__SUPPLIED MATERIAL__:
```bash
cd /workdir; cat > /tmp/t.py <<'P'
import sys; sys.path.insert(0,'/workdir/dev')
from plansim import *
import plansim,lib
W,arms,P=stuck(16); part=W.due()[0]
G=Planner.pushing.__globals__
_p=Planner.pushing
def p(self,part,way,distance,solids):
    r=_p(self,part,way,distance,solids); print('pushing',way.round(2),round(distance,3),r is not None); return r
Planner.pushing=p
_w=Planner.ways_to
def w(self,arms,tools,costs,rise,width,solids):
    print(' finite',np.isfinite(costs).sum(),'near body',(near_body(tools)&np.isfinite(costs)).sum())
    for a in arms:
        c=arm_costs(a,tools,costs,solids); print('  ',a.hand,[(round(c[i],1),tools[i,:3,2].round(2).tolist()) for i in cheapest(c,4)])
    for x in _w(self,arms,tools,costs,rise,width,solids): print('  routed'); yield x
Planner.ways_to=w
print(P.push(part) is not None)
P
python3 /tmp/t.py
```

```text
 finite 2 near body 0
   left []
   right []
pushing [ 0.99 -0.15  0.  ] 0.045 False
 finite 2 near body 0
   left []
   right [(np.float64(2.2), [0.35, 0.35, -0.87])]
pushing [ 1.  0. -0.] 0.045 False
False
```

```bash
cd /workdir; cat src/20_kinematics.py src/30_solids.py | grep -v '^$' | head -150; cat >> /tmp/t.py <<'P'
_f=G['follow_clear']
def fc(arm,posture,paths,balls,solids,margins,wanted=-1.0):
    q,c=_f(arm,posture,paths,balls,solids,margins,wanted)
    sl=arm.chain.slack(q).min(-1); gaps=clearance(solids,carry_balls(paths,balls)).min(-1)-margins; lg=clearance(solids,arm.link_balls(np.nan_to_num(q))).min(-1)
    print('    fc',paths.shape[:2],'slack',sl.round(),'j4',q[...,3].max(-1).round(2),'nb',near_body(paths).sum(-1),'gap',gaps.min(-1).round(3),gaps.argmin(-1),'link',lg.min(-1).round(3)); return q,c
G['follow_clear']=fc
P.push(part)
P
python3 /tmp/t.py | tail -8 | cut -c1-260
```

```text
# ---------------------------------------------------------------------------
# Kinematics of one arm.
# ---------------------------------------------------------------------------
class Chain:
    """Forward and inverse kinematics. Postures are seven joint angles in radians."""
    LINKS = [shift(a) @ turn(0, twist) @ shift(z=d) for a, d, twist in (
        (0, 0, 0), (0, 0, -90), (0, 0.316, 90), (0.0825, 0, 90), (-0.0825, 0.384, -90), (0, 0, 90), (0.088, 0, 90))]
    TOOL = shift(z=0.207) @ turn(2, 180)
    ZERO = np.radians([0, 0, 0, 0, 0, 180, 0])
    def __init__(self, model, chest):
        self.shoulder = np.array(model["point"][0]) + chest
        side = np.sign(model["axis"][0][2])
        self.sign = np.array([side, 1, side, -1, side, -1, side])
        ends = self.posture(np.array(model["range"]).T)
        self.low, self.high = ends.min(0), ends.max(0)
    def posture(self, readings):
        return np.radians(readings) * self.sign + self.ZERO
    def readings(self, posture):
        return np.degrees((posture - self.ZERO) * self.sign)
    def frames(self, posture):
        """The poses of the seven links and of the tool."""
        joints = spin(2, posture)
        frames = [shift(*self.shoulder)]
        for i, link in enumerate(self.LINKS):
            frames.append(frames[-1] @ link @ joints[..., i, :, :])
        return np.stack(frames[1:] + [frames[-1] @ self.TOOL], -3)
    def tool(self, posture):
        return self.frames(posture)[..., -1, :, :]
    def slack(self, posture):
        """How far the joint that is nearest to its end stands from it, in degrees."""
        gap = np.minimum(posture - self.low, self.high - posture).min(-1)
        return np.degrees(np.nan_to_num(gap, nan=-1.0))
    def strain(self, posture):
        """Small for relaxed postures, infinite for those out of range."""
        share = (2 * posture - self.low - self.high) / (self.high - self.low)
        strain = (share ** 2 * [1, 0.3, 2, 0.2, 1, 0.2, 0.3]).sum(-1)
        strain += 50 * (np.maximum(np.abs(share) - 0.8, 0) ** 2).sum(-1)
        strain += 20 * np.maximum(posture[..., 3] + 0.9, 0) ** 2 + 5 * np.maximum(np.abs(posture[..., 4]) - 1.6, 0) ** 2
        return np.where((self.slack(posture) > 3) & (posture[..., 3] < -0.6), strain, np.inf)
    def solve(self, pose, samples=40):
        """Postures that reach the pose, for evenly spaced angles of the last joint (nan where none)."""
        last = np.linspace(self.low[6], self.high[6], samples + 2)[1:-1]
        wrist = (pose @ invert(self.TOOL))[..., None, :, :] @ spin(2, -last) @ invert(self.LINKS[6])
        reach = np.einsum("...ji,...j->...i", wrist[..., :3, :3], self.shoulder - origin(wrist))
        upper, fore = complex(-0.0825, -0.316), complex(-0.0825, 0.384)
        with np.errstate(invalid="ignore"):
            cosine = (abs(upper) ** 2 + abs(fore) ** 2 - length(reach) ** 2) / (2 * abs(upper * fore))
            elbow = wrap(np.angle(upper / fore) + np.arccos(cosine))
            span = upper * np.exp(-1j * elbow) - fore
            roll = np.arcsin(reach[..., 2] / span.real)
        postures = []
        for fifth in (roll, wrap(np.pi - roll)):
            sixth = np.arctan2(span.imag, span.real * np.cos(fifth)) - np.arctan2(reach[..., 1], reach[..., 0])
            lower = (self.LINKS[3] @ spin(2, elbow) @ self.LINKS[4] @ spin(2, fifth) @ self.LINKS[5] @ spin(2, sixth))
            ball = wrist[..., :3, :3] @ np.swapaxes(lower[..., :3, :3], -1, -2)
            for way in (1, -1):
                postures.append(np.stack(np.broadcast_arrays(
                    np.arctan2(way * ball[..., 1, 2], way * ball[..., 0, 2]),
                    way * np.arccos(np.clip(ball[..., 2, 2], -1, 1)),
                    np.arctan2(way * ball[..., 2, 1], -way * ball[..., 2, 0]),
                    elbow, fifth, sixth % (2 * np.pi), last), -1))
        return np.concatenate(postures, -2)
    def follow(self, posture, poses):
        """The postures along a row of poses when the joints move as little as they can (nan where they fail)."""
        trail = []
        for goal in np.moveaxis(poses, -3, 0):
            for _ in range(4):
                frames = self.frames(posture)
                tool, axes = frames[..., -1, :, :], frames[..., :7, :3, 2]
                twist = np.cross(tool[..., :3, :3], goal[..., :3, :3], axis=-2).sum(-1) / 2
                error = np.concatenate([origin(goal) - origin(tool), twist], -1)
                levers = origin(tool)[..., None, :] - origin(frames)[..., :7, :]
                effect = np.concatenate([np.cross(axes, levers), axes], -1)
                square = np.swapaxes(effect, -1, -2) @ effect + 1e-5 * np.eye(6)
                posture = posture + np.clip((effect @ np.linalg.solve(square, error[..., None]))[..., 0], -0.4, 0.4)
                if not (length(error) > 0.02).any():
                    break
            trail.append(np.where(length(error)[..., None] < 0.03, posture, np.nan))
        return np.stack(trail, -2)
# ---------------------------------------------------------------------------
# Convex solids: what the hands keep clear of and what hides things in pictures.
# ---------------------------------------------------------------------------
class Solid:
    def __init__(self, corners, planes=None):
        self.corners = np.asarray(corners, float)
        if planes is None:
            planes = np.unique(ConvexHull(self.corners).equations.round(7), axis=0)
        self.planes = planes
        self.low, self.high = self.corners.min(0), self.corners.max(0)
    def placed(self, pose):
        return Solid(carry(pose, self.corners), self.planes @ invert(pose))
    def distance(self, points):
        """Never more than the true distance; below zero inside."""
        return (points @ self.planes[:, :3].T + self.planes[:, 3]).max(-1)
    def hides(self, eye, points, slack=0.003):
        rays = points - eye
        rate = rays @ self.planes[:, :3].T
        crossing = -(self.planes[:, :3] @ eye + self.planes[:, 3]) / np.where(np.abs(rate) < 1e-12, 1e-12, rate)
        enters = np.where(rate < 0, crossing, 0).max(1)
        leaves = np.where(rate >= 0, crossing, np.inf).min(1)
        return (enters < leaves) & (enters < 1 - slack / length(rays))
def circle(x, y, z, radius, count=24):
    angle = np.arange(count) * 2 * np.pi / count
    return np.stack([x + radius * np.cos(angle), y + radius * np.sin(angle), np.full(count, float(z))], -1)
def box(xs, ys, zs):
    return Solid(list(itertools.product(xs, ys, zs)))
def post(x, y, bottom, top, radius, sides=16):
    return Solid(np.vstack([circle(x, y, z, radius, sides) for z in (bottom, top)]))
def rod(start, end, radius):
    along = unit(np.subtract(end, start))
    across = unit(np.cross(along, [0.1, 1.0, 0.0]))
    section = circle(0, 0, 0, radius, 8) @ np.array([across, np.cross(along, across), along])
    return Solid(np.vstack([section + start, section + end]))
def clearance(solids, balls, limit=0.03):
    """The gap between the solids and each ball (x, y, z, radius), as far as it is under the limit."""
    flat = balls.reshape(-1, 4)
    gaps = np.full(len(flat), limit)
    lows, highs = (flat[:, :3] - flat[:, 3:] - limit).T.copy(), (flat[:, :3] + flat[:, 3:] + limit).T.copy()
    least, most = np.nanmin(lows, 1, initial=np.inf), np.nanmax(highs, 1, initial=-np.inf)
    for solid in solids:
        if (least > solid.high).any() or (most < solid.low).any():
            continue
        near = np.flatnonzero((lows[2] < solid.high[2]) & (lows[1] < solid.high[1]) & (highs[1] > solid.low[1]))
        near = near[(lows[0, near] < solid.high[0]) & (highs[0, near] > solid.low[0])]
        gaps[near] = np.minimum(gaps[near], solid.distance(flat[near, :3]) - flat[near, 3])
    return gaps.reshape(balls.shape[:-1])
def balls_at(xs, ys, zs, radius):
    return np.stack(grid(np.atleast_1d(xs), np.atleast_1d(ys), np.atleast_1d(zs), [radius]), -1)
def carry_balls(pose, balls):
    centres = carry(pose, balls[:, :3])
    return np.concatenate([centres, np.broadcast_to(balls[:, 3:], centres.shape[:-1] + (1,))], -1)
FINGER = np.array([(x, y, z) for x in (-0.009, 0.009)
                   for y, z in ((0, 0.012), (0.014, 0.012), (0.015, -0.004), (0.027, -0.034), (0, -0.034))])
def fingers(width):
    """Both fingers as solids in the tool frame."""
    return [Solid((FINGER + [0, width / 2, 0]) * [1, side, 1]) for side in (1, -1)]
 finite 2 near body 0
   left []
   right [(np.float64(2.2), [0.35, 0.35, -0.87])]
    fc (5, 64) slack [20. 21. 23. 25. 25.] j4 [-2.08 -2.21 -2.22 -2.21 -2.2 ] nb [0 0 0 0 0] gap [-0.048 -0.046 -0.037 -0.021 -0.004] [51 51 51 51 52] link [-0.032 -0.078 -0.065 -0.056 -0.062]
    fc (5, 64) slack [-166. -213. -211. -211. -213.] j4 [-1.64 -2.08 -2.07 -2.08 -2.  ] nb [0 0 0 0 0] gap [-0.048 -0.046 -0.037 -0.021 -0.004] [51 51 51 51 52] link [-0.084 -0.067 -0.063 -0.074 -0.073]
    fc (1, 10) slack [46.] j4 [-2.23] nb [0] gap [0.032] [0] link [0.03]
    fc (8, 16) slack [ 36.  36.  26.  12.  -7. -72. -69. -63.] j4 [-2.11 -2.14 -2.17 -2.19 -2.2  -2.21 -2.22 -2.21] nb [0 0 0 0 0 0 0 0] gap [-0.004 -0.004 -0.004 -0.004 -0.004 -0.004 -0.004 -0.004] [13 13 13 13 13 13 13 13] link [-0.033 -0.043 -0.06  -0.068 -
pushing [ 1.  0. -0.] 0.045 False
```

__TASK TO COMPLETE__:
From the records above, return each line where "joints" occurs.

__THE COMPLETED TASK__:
        joints = spin(2, posture)
            frames.append(frames[-1] @ link @ joints[..., i, :, :])
        """The postures along a row of poses when the joints move as little as they can (nan where they fail)."""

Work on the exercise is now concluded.